The modern movement highlighting the gross reality and long-term harm of sexual abuse has tried to shed the stigma and shame victims felt in the seventies and beyond. So why are victims still so ashamed? And why are many victims so afraid to come forward? I believe it is, in part, because of the way we talk about sexual assault. We talk about sexual assault in the passive voice.

Passive voice can be worse than boring—it harms those God wants us to lift up and encourage.

Writers are told to avoid passive voice because it results in stilted and boring prose. But passive voice can be worse than boring—it harms those God wants us to lift up and encourage. When it comes to rape, our culture communicates in the passive voice. Rape statistics are cited in passive voice. One in five women have been raped. But by whom? Even the #MeToo hashtag—as in, I was raped too—leaves out the guilty actor. The prevalence of the passive voice sends the finger of stigma and shame pointing toward the survivors.

I wondered what the Bible had to say on this issue. Where was the finger of guilt and shame directed? Did God use passive voice in the stories of rape that appear in these hallowed pages? Is the guilty rapist of scripture left out of the story? Turns out the answer is no.

The Active Voice of God 

We can begin to answer that question in the very first book of the Bible. Genesis 34:1–2 says: “Now Dinah, the daughter Leah had borne to Jacob, went out to visit the women of the land. When Shechem, son of Hamor the Hivite, the ruler of that area, saw her, he took her and raped her.” When Dinah’s brothers heard what had happened, “[t]hey were shocked and furious, because Shechem had done an outrageous thing in Israel by sleeping with Jacob’s daughter.” 

Do you see the sentence, “Dinah was raped”? Me neither. Instead, we see the whole event communicated in the active voice. Shechem raped Dinah. Shechem had done an outrageous thing. There was no hiding behind passive voice for Shechem. And the result isn’t passive either. Dinah’s brothers didn’t lay the blame at her feet. In fact, Shechem paid what they considered the only fitting penalty for his guilt: death. 

It’s clear throughout the Old Testament that rape was not uncommon, and God knew who was to blame.

The Bible doesn’t slip into passive voice after Genesis either. In the well-known story of King David’s reprehensible transgression against Bathsheba, we see David clearly use his kingly power to get what he wanted. The Bible doesn’t directly say David raped Bathsheba, but his behavior matches the definition. David’s position as king and his royal actions stripped her of choice without consequence. Then, when consequence came anyway, and she became pregnant, King David had her husband killed. Throughout the story recounted in 2 Samuel 11, King David is the subject—the guilty actor. Instead of a passive construction that tells us generally that Bathsheba was raped, the chapter ends with these words: “But the thing David had done displeased the Lord.”

It’s clear throughout the Old Testament that rape was not uncommon, and God knew who was to blame.
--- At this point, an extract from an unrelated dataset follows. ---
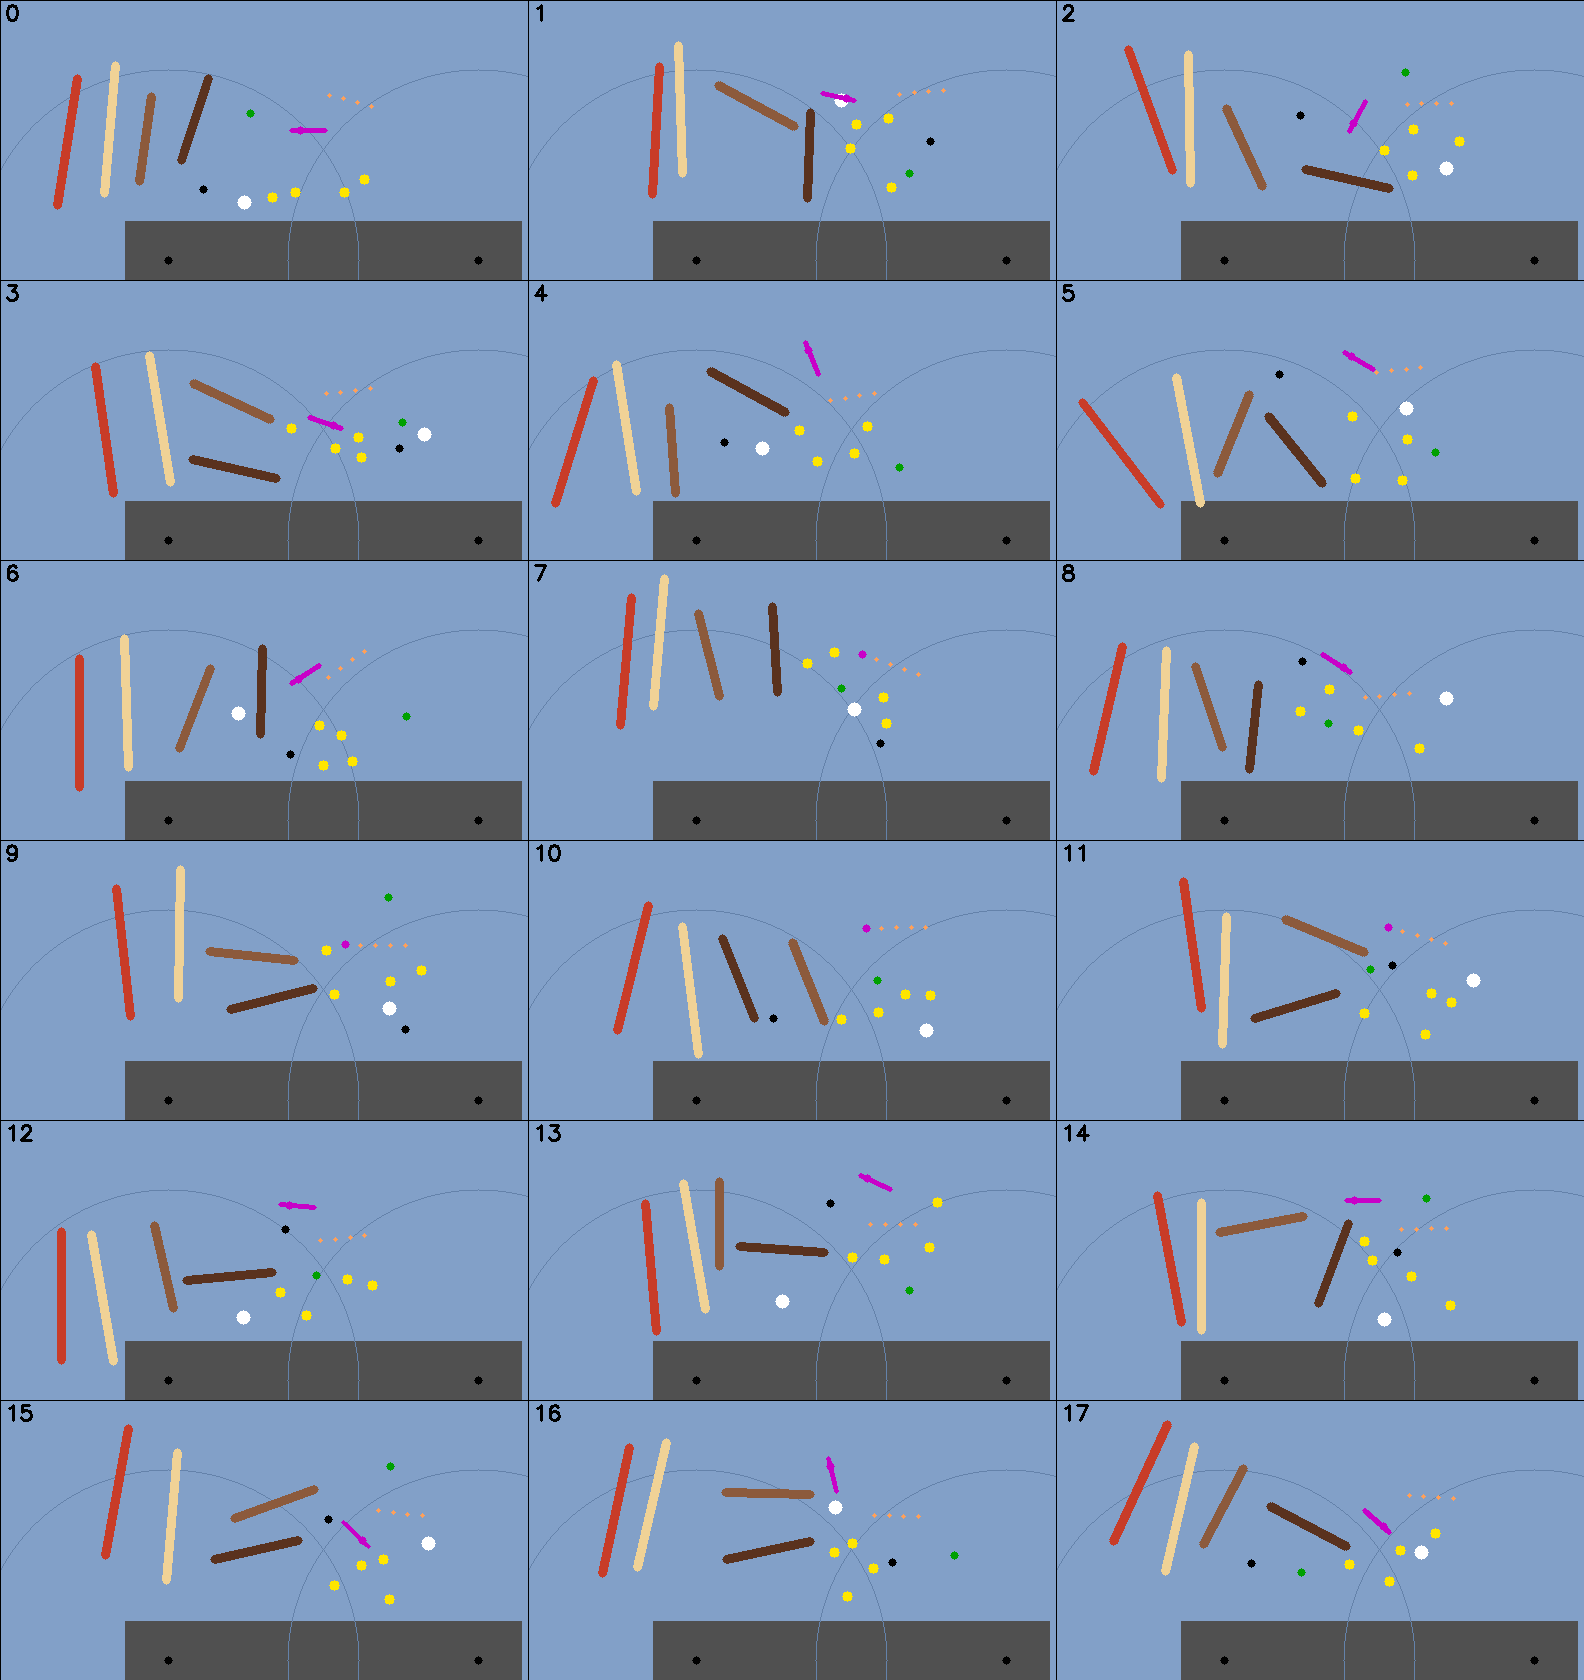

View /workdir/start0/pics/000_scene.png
Through the prophet Ezekiel, God said to Israel, “In you one man commits a detestable offense with his neighbor’s wife, another shamefully defiles his daughter-in-law, and another violates his sister, his own father’s daughter.” Even when addressing Israel as a whole, God’s words are given in the active voice. 

Despite having spent years studying the Old Testament—including the accounts of rape where God uses active voice, the Jewish leaders we encounter in the gospels had forgotten how to properly place the blame. 
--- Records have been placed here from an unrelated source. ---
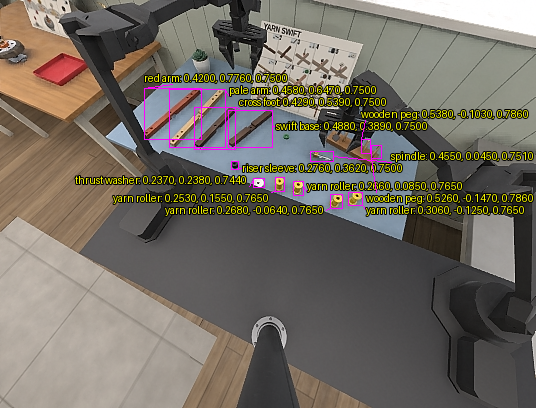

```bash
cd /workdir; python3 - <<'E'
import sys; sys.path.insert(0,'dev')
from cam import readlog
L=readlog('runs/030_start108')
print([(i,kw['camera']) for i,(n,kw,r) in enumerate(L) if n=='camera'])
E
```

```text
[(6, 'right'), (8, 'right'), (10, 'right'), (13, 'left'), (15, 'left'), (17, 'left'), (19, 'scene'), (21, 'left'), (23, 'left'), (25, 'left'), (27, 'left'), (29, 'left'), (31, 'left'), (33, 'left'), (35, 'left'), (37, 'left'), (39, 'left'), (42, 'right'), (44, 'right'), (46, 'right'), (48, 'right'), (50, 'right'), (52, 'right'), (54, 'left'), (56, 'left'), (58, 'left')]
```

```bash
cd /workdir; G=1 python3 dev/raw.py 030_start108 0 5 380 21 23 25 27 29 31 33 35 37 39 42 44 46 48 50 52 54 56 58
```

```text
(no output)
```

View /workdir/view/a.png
In an effort to trick Jesus into contradicting the law of Moses, they brought before him a woman “caught in the act of adultery” in John 8:4. With whom? What were the circumstances? The Pharisees ignored the fact that she was possibly, even more than likely, the powerless victim than the culpable party in this affair. 

Jesus, knowing the truth, replied, “Let any one of you who is without sin be the first to throw a stone at her.” He didn’t let the guilty party hide behind passive sentence structure. Those who retraumatized her by dragging her out, likely naked and ashamed, could not avoid blame.

Speaking Actively

Unfortunately, we in the church sometimes forget the heart of Jesus. We doubt those who courageously speak up and say, “Me too.” We state passively “she was raped” leaving the finger of shame pointed at the victim and the door open for questioning the actions of the woman who we think was raped because she was drinking, dressing immodestly, or dating the wrong type of man. Victims of rape don’t speak up because they know where the finger is likely to lead. 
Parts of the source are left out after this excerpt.